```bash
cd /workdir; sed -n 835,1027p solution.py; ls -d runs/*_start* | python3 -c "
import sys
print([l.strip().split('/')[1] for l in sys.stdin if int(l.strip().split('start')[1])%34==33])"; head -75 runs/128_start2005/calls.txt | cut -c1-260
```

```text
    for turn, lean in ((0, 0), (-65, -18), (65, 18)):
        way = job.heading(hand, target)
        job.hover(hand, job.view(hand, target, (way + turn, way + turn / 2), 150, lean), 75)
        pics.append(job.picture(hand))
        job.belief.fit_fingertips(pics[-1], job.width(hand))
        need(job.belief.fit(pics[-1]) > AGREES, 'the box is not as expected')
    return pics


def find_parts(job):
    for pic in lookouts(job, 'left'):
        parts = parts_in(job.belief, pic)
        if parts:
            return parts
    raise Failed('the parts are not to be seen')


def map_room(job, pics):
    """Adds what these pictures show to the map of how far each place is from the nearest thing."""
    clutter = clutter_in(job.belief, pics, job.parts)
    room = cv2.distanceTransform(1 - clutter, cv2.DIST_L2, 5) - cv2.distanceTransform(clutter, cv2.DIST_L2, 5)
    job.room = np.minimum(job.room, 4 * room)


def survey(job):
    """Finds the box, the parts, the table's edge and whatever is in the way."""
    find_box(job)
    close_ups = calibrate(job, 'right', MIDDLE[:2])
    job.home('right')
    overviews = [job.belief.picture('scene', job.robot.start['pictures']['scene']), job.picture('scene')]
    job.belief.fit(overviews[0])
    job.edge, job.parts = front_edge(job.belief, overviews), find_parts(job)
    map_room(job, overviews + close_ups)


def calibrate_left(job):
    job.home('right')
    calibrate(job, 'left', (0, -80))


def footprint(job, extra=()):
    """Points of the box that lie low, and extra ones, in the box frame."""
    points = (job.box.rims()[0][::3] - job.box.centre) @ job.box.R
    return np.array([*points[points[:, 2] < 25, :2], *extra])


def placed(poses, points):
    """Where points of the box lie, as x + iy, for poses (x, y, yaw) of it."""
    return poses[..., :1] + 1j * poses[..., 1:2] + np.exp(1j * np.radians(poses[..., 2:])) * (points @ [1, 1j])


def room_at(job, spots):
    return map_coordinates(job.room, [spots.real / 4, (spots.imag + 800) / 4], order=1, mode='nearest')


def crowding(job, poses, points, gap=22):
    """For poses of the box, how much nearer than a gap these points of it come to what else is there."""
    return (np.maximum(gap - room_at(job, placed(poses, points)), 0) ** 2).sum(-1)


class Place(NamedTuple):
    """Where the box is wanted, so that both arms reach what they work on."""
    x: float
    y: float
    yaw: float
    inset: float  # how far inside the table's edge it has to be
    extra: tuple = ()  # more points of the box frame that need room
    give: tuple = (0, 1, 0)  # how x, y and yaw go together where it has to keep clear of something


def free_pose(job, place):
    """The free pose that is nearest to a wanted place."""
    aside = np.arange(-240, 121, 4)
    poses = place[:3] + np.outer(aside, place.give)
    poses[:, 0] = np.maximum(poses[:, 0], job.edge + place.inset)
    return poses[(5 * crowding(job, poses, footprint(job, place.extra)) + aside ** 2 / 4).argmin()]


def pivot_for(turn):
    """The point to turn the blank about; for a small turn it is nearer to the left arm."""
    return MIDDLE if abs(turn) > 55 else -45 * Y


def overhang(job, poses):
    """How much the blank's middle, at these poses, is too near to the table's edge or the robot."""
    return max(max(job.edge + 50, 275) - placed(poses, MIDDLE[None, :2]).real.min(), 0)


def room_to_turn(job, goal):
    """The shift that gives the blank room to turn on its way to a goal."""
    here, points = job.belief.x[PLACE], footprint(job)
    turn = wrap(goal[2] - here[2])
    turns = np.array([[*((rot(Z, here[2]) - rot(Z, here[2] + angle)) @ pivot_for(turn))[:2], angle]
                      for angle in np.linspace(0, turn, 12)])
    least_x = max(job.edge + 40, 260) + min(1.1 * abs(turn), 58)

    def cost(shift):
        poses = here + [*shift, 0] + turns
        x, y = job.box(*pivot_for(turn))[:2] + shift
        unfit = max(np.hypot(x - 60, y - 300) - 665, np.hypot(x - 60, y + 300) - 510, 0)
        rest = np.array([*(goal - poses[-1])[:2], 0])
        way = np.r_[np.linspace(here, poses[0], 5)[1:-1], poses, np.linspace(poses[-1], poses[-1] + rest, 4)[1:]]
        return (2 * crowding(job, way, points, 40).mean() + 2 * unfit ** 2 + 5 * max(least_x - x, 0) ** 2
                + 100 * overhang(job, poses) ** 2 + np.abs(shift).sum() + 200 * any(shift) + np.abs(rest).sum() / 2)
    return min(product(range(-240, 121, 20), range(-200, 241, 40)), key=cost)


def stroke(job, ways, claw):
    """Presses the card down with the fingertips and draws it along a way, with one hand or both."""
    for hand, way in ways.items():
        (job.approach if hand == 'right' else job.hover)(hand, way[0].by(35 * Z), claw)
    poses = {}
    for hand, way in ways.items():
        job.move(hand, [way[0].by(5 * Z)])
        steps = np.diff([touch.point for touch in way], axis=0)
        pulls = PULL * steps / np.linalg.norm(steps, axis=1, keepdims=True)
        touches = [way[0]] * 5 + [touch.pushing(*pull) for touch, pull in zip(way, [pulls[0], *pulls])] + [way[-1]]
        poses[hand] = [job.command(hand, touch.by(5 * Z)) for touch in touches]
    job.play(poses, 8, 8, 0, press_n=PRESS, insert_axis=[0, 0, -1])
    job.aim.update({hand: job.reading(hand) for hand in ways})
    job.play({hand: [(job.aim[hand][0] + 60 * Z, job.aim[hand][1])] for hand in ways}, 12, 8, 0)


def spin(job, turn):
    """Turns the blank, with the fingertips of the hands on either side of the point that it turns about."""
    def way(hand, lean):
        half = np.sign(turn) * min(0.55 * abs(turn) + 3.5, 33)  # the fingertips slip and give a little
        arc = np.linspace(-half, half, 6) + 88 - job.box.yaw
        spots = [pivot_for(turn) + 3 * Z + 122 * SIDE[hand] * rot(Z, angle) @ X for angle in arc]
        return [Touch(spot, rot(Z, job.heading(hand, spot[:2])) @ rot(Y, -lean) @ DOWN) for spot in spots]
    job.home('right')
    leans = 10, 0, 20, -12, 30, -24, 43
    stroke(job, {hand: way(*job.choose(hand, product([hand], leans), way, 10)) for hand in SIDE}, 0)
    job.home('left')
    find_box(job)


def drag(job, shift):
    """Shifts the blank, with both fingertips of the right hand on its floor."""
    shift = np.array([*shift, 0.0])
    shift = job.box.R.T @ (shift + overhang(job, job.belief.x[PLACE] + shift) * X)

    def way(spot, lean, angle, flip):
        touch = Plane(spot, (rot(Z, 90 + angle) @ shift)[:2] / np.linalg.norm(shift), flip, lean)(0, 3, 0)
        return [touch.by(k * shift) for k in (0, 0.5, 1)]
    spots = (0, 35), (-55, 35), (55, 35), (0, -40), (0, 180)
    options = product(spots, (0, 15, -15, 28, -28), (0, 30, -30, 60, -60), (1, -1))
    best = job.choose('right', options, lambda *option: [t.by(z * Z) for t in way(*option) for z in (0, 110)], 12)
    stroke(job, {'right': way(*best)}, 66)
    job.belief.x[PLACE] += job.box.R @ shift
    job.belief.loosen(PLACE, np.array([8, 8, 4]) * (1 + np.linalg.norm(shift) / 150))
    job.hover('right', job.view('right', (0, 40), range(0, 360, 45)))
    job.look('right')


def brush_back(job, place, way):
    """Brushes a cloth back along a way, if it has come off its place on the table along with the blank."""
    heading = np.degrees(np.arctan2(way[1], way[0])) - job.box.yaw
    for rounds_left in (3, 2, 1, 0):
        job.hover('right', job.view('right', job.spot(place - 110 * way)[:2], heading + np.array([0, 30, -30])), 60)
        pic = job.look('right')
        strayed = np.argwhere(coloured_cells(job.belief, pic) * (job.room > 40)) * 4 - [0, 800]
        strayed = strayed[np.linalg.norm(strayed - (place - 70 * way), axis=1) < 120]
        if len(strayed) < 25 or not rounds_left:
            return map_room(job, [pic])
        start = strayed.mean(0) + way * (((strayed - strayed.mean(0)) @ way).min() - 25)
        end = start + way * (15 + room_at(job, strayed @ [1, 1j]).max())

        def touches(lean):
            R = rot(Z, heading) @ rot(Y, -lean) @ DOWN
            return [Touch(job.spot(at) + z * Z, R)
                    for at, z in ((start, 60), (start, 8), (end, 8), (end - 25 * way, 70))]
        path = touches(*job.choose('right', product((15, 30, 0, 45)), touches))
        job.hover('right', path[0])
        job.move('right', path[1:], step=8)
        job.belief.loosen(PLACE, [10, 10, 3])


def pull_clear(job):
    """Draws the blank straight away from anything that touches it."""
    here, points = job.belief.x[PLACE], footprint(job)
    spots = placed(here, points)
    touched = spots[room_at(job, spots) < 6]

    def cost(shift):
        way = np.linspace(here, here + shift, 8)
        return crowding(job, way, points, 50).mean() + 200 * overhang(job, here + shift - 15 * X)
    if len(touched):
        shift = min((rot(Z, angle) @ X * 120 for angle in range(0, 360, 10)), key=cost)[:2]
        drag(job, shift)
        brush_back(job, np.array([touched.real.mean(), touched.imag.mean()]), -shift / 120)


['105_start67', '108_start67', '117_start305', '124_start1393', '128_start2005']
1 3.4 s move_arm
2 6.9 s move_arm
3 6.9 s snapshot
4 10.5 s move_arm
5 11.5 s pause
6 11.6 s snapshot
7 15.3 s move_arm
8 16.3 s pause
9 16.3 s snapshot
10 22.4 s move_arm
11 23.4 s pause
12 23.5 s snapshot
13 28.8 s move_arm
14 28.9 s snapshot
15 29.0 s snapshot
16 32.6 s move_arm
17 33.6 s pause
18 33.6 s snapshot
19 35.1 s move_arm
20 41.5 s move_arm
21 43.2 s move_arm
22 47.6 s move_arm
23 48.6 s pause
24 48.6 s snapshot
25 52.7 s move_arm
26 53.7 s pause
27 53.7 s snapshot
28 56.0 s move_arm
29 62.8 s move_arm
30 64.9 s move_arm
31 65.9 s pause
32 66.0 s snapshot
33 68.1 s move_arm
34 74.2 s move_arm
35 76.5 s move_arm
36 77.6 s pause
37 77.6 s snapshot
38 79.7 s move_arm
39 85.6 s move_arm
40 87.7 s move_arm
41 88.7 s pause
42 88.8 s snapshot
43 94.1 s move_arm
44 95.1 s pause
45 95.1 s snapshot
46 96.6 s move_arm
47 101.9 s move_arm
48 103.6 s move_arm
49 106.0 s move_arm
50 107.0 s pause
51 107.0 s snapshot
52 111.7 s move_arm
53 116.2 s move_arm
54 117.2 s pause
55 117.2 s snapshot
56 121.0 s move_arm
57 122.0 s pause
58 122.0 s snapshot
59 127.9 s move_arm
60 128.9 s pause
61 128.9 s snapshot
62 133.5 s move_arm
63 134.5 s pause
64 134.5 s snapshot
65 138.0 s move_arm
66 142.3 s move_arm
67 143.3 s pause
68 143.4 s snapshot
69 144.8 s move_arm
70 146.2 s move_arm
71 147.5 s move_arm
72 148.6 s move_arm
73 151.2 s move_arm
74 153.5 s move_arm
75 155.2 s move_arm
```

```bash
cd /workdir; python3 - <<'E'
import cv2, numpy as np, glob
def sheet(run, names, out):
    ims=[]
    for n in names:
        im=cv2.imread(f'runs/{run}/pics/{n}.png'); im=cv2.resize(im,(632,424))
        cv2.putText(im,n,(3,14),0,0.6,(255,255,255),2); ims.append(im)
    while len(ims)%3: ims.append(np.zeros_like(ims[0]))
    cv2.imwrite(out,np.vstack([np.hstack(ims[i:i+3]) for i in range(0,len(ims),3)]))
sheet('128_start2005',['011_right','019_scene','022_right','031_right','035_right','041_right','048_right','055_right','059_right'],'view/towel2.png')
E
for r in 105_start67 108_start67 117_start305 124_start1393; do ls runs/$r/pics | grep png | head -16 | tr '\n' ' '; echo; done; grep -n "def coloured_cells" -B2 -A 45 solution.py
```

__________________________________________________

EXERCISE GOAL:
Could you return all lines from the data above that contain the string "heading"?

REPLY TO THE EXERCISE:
        way = job.heading(hand, target)
        return [Touch(spot, rot(Z, job.heading(hand, spot[:2])) @ rot(Y, -lean) @ DOWN) for spot in spots]
    heading = np.degrees(np.arctan2(way[1], way[0])) - job.box.yaw
        job.hover('right', job.view('right', job.spot(place - 110 * way)[:2], heading + np.array([0, 30, -30])), 60)
            R = rot(Z, heading) @ rot(Y, -lean) @ DOWN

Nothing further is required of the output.